DEMOGRAFÍA

Un estudio sitúa a 13 concellos ourensanos como desiertos demográficos

Una investigación de la Universidad de Zaragoza impulsa un nuevo mapa de áreas muy escasamente pobladas, que incluye a Ourense, y que pretenden que sirva de "hoja de ruta" de la UE

San Xoán de Río, uno de los concellos del desierto demográfico"
San Xoán de Río, uno de los concellos del desierto demográfico"
Un estudio sitúa a 13 concellos ourensanos como desiertos demográficos

Gran parte de la mitad este de la provincia de Ourense ha sido incluida en el nuevo mapa de la despoblación creado por el Instituto de la Serranía Celtibérica, y que pretende ser elevado a la Unión Europea para pedir mejoras en la fiscalización para los lugares con una baja densidad de población.

Este nuevo recurso viene a sustituir a los manejados hasta ahora y que solo incluían a Cuenca, Teruel o Soria como las más necesitadas de medidas para frenar la sangría demográfica, al cambiar los criterios, y contar las densidades de población por agrupación de municipios y no a nivel provincial.

Con este mapa y la creación el pasado mes de julio de un consorcio contra la despoblación en el que pretenden integrar a todas las provincias recogidas en el mismo, quieren hacer un gran bloque con el que mostrar firmeza ante la Unión Europea y exigir nuevas medidas, con ventajas fiscales para las áreas señaladas, emulando a las que reciben, por ejemplo, en las islas Canarias.

Los profesores de la Universidad de Zaragoza Francisco Burillo y Pilar Burillo trabajan en intentar dar a conocer el mapa, que ha elaborado de forma minuciosa esta última.

En la provincia de Ourense, los 13 concellos que entrarían en la descripción de la Laponia del sur d son A Veiga, Vilariño de Conso, A Gudiña, Viana do Bolo, Castrelo do Val, Laza, Carballeda de Valdeorras, O Bolo, Chandrexa de Queixa, Manzaneda, Montederramo, San Xoán de Río y Parada de Sil.

Esta delimitación de áreas muy escasamente pobladas -Very Sparsely Populated Areas (VSPA)- del sudoeste de Europa se ha realizado por primera vez mediante la agrupación de municipios, tal como fija la UE, seleccionando aquellos con baja densidad de población y que están rodeados por otros en esa misma situación, aplicando la metodología del Instituto de Investigación de Desarrollo Rural Serranía Celtibérica.
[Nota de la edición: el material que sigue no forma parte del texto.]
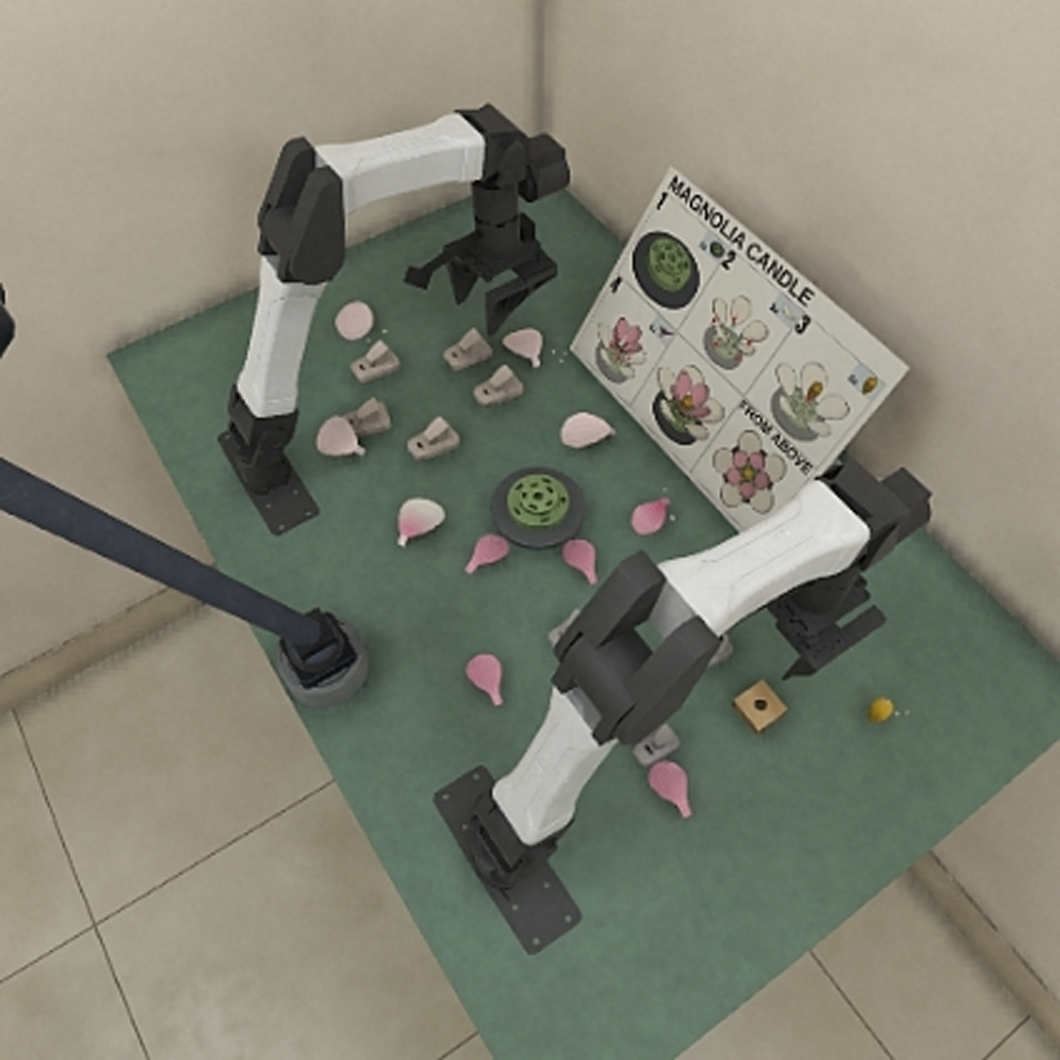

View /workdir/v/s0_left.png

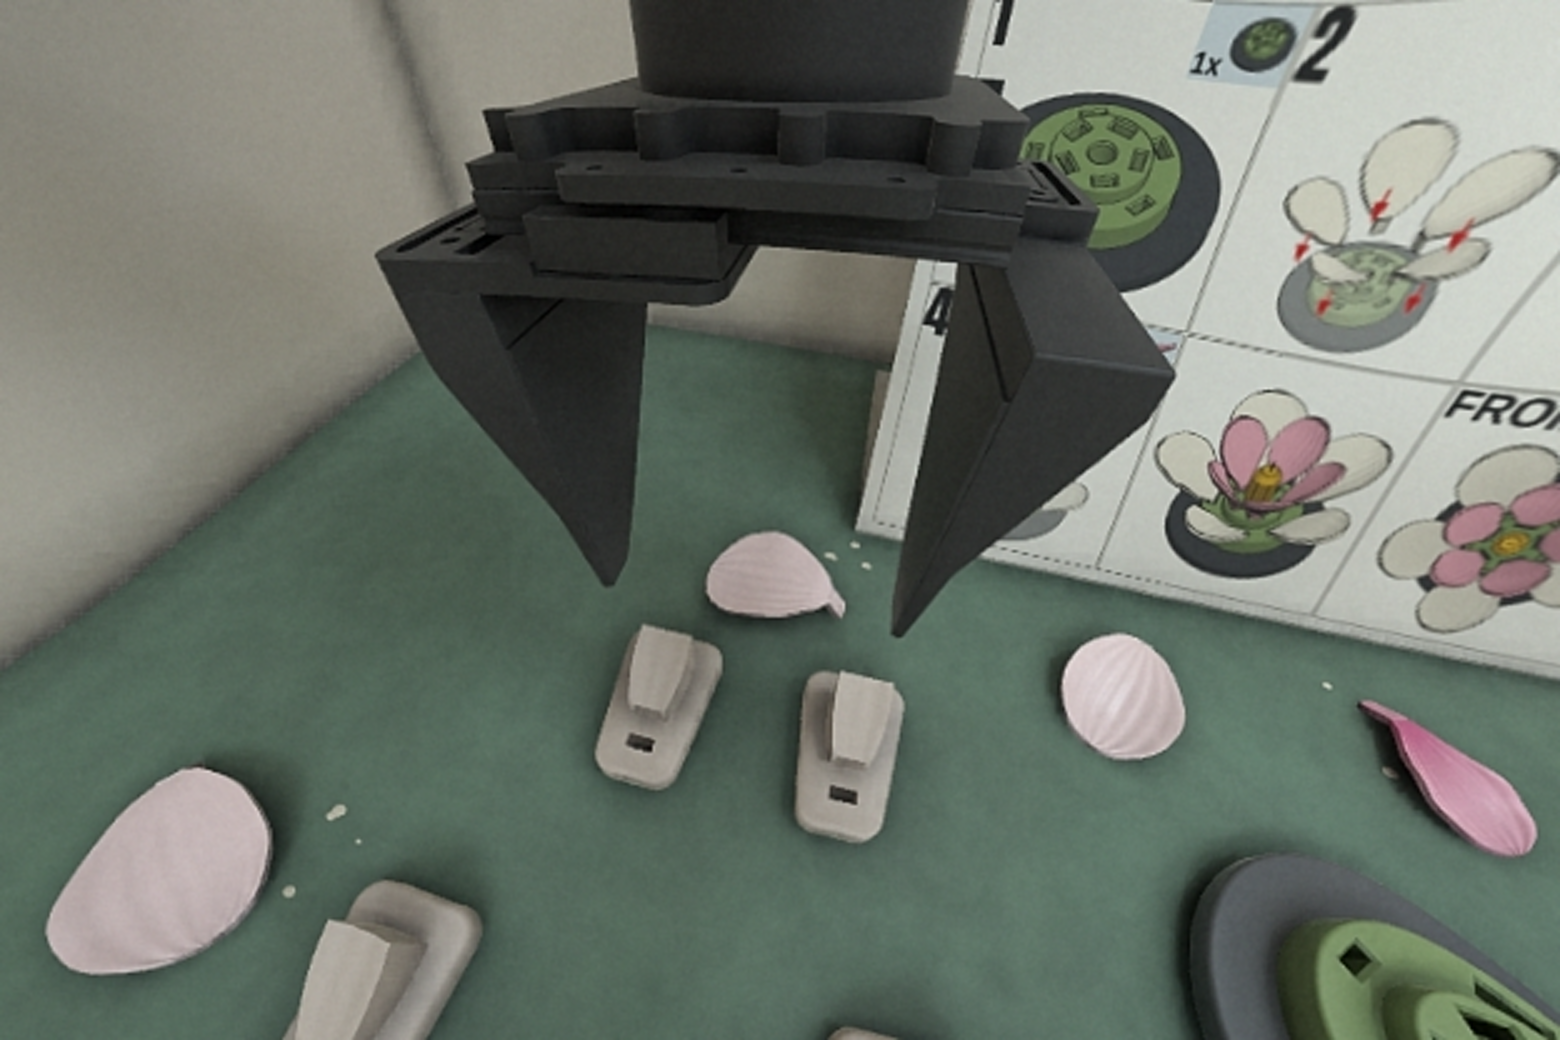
Así, el trabajo realizado por Pilar Burillo, investigadora experta en Sistemas de Información Geográfica (GIS) de la Universidad de Zaragoza en el Campus de Teruel, recoge que parte de la provincia de Ourense, en la zona este, formaría parte del "desierto demográfico".

Este criterio fue empleado en el tratado de adhesión de Finlandia y Suecia en 1994 para Laponia, de ahí la definición que los investigadores hacen de "Laponia del Sur" para estás áreas. 


Un nuevo baremo en el que entran hasta 17 provincias


"Ninguna entidad, ni española ni europea, había realizado hasta ahora este trabajo. Los datos que proporciona Eurostat son solo por NUT 3 (o provincias), pese a las indicaciones de la Unión Europea de que las Áreas Escasamente Pobladas de Europa deben identificarse por agrupación de municipios", explica Burillo, del instituto Serranía Celtibérica.  

Así, señala que el hecho de haber utilizado este criterio hasta ahora llevó a concluir que, en España, solamente Teruel, Soria y Cuenca eran los territorios que se encuentran por debajo de 12,5 hab/k m2 y están, por tanto necesitados de ayudas.

La UE reconoce dos baremos en la delimitación de áreas escasamente pobladas: las que tienen una densidad igual o inferior a 8 hab /km2, y las “Very Sparsely Populated Areas” (VSPA), las delimitadas ahora. En este caso, ya no hay solo tres provincias en el "desierto demográfico", sino 17 áreas, según se desprende del mapa de la despoblación de Burillo.

 Burgos, Segovia, Soria, Guadalajara, Cuenca, Teruel, Zaragoza, Castellón y Valencia y La Rioja –Serranía Celtibérica– y  Ourense, León, Salamanca, Valladolid, Zamora, Cáceres y Badajoz, la "franja con Portugal". 


Criterios utilizados


Para la selección de los 13 concellos considerados "áreas muy escasamente pobladas", la investigadora Pilar Burillo ha empleado otros criterios, además del límite de 12,5 habitantes por kilómetro cuadrado. Entre ellos, el alejamiento y dificultad para acceder a grandes aglomeraciones o las tendencias demográficas desfavorables. Ahora, lo plantearán como una "hoja de ruta", explica Burillo, para frenar la despoblación,.